Nassau County Executive Edward Mangano has removed a lucrative incentive from a financial adviser’s contract to study a potential $1 billion lease of the county’s sewer system to a private investor.
The administration wants to hire Manhattan-based KPMG to analyze the pros and cons of a long-term system lease, which would provide the county upfront cash to retire sewer debt.
In late July, Mangano submitted a contract to the county legislature that could have paid KPMG as much as $900,000 for the initial analysis, consulting and bid solicitation — and at least $2.3 million more if the firm successfully negotiated a lease.
But after Democratic lawmakers and members of the county’s financial control board expressed concerns about the large “success fee” — for which KPMG would have been eligible even before it determined if a lease were viable — Mangano this week submitted a revised pact to county lawmakers without that provision.
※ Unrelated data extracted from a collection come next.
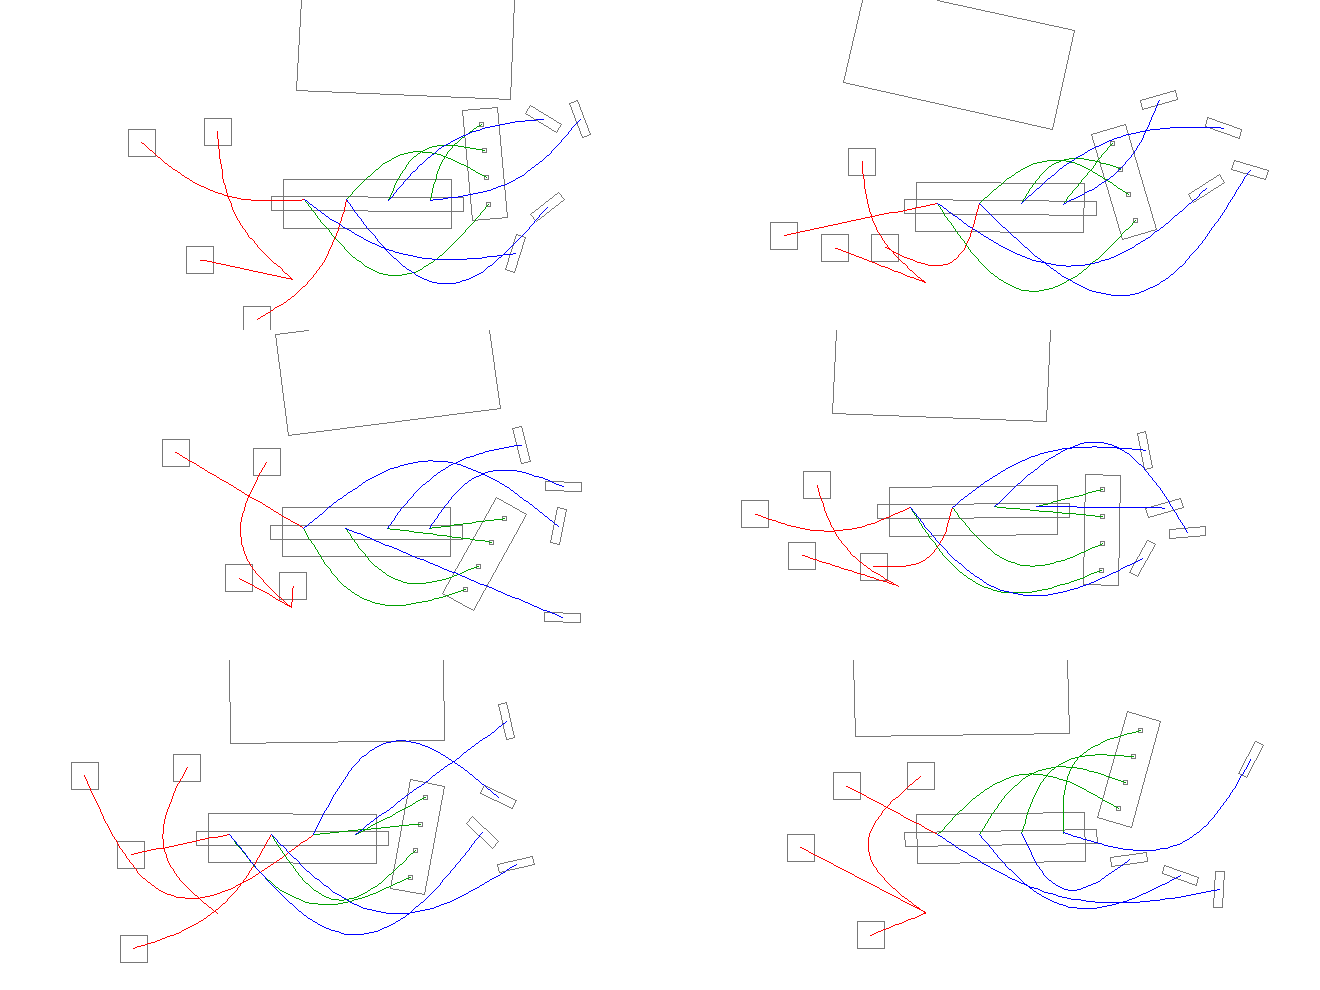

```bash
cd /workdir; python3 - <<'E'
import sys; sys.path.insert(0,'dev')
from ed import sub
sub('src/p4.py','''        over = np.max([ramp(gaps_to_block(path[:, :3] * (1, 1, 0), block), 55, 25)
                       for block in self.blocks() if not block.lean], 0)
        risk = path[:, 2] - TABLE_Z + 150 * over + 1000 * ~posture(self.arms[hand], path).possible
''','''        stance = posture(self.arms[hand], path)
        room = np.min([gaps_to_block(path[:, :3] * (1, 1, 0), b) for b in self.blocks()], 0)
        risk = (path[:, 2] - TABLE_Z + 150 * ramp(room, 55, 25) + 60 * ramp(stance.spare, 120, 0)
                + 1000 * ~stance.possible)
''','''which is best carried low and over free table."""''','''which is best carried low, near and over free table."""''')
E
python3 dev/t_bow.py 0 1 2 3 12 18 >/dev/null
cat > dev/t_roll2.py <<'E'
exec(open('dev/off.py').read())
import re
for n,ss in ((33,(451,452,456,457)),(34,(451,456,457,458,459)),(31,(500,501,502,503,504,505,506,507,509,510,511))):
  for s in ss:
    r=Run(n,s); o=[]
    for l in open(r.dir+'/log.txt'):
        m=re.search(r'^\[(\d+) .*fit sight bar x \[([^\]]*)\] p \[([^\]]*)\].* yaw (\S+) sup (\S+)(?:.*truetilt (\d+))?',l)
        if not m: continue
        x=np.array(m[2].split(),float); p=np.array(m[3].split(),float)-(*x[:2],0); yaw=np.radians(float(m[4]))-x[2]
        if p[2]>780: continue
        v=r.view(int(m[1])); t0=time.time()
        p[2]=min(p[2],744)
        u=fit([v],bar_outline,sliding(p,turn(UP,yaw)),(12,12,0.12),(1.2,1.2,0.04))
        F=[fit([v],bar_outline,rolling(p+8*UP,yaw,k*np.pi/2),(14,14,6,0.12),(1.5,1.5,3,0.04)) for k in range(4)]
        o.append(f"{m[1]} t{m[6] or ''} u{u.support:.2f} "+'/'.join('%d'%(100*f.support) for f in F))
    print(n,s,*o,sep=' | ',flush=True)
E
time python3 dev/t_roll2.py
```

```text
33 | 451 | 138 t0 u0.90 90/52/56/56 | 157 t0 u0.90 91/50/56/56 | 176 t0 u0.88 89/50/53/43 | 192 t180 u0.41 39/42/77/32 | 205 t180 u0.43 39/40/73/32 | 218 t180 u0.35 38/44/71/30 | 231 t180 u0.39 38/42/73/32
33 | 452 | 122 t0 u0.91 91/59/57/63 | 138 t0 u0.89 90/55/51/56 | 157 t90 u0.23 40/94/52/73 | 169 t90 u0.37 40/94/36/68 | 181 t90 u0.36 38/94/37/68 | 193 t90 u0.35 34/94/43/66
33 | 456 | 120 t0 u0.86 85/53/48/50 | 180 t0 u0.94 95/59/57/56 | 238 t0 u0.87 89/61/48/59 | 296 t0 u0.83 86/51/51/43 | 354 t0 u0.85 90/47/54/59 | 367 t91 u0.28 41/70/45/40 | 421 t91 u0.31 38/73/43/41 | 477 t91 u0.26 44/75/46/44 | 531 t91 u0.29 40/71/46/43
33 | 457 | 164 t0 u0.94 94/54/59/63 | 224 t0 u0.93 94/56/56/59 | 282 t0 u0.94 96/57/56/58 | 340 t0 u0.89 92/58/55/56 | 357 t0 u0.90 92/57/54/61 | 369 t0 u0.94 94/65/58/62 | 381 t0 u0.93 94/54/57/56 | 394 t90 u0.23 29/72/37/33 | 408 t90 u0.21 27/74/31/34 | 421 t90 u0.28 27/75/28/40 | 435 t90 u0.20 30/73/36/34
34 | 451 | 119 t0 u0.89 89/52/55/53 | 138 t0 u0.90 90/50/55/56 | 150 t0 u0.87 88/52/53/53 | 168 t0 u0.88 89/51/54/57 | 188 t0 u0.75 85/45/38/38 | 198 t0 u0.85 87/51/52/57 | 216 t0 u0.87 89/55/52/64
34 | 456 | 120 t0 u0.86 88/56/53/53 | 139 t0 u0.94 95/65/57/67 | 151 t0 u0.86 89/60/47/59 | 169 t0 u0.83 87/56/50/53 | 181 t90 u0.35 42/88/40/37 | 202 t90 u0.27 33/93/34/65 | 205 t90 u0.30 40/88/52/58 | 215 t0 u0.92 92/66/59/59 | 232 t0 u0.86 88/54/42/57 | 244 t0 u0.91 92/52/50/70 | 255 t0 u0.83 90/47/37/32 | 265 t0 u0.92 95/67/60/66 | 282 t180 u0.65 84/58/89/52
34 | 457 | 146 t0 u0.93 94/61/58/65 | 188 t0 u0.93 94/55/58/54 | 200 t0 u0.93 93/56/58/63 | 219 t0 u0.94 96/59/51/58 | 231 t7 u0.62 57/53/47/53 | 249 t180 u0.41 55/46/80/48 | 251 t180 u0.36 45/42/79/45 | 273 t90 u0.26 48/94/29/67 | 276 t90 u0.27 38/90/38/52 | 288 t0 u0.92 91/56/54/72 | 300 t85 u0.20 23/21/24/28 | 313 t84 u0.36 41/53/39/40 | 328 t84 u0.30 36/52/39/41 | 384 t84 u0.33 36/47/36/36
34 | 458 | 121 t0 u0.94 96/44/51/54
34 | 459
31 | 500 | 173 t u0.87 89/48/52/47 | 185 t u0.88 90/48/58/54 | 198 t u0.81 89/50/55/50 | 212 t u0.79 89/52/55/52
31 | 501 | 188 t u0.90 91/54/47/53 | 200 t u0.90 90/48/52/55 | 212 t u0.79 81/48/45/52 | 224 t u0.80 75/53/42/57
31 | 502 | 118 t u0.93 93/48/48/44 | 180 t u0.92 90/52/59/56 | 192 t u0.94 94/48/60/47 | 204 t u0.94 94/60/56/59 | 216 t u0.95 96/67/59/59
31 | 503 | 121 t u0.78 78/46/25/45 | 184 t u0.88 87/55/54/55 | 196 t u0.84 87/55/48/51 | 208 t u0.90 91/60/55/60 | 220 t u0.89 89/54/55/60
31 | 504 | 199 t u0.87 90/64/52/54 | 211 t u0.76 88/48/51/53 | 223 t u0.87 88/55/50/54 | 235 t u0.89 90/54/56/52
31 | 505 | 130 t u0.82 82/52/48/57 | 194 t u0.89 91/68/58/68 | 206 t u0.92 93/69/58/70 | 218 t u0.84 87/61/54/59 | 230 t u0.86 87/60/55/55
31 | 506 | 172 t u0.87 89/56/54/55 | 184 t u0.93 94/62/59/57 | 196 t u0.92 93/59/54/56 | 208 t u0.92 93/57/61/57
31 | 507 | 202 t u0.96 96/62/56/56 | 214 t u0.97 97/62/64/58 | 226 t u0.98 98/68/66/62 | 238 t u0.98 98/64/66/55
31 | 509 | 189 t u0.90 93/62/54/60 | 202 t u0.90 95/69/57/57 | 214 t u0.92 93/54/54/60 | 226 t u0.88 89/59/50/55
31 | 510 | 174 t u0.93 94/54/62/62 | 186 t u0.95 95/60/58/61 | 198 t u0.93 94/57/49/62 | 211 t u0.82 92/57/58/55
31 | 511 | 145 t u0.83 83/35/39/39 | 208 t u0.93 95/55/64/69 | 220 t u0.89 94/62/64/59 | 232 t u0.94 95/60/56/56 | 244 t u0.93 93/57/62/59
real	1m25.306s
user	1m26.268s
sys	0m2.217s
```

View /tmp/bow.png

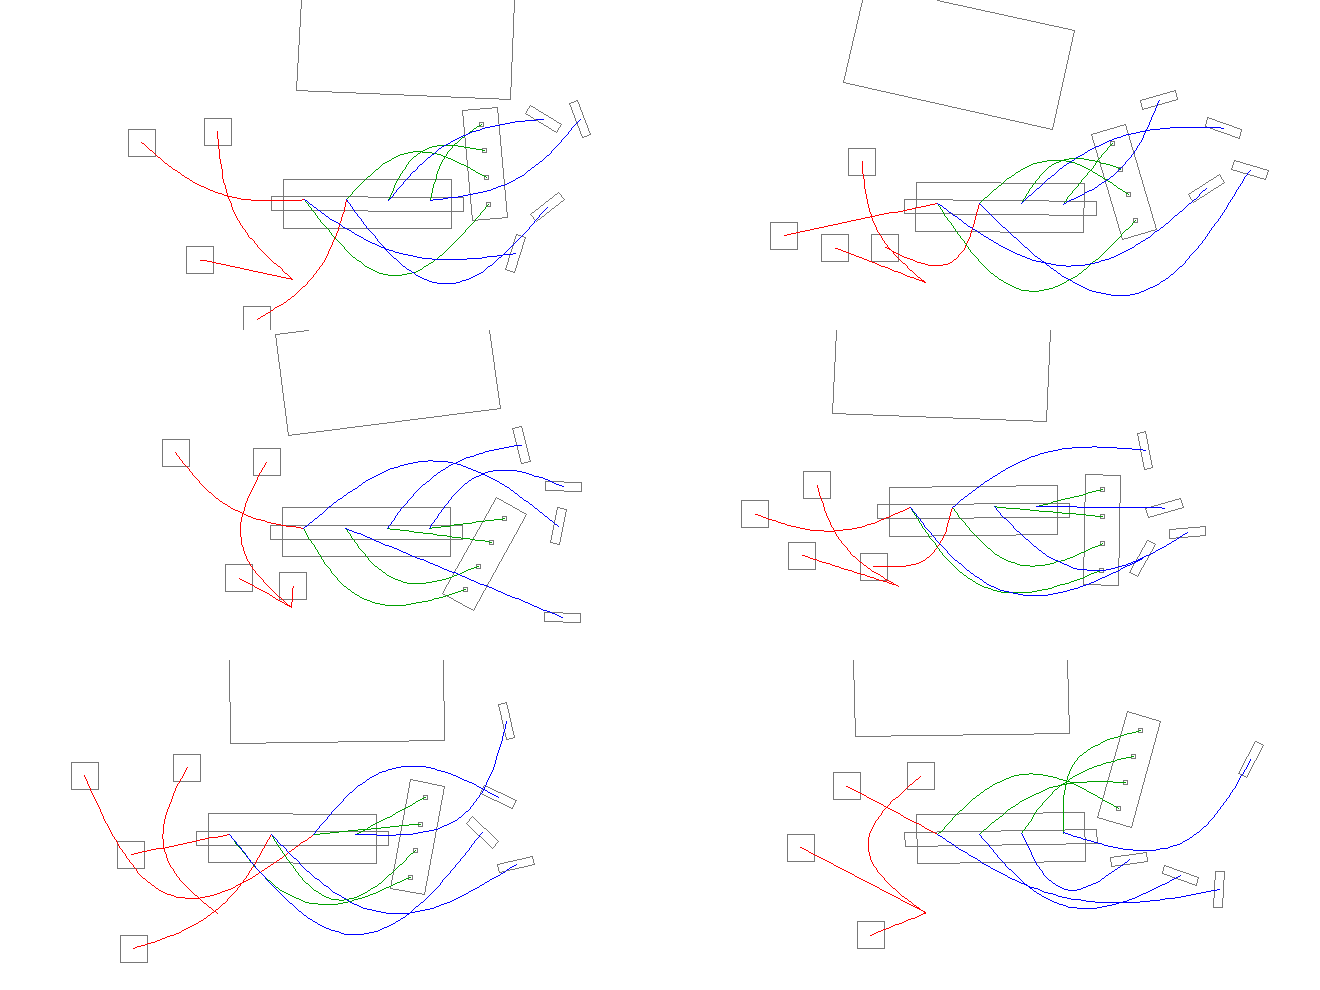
The new contract guarantees KPMG $197,925 for studying the impact on sewer system rates under both a lease and continued county operation. If KPMG concludes that the status quo would be better, the county could walk away with no further obligation to the company, Mangano aides said.
If the study supports exploration of a lease, KPMG could earn a maximum of $887,568 over two years to assist the county in also assessing interest from private investors and reviewing responses that would precede formal bids.
For KPMG to earn the more-than $2 million “success fee” tied to a lease closing, a second contract would need to be drafted and approved.
“KPMG will assist the county in evaluating whether this is a good option for ending the decades-old operational deficit plaguing Nassau’s sewer system and ensuring proper infrastructure investments for the future,” Eric Naughton, Mangano’s finance deputy, said in a statement.
Mangano, a Republican, has tried twice before to hire an adviser to explore a lease of Nassau’s three sewage treatment plants, 53 pumping stations and 3,000 miles of sewers. Previous contracts were blocked by the Nassau Interim Finance Authority, the county’s fiscal control board.
The administration has said an investor could provide $650 million to $1 billion upfront for the county to retire long-standing debt, largely for its sewer system. In exchange, the investor would operate the system for nearly 40 years, paying to maintain it while collecting revenue from user fees.
Mangano has said the investor likely would abide by a cap on annual rate increases set by the county. He has said that a private investor could keep rates lower than the county, which struggles to pay for system improvements and to maintain services.
Cristina Brennan, spokeswoman for Presiding Officer Norma Gonsalves (R-East Meadow), said the KPMG contract “is under review.” Brennan said the contract will not be called for a vote at Monday’s Rules Committee meeting but did not specify when a vote would occur.
Minority Leader Kevan Abrahams (D-Freeport) said an investor would raise fees on residents to guarantee a profit, and that Democrats plan to vote against the contract. “This deal will only hurt taxpayers,” he said.
The KPMG contract would also need NIFA approval. NIFA chairman Adam Barsky declined to comment Wednesday on the proposed agreement.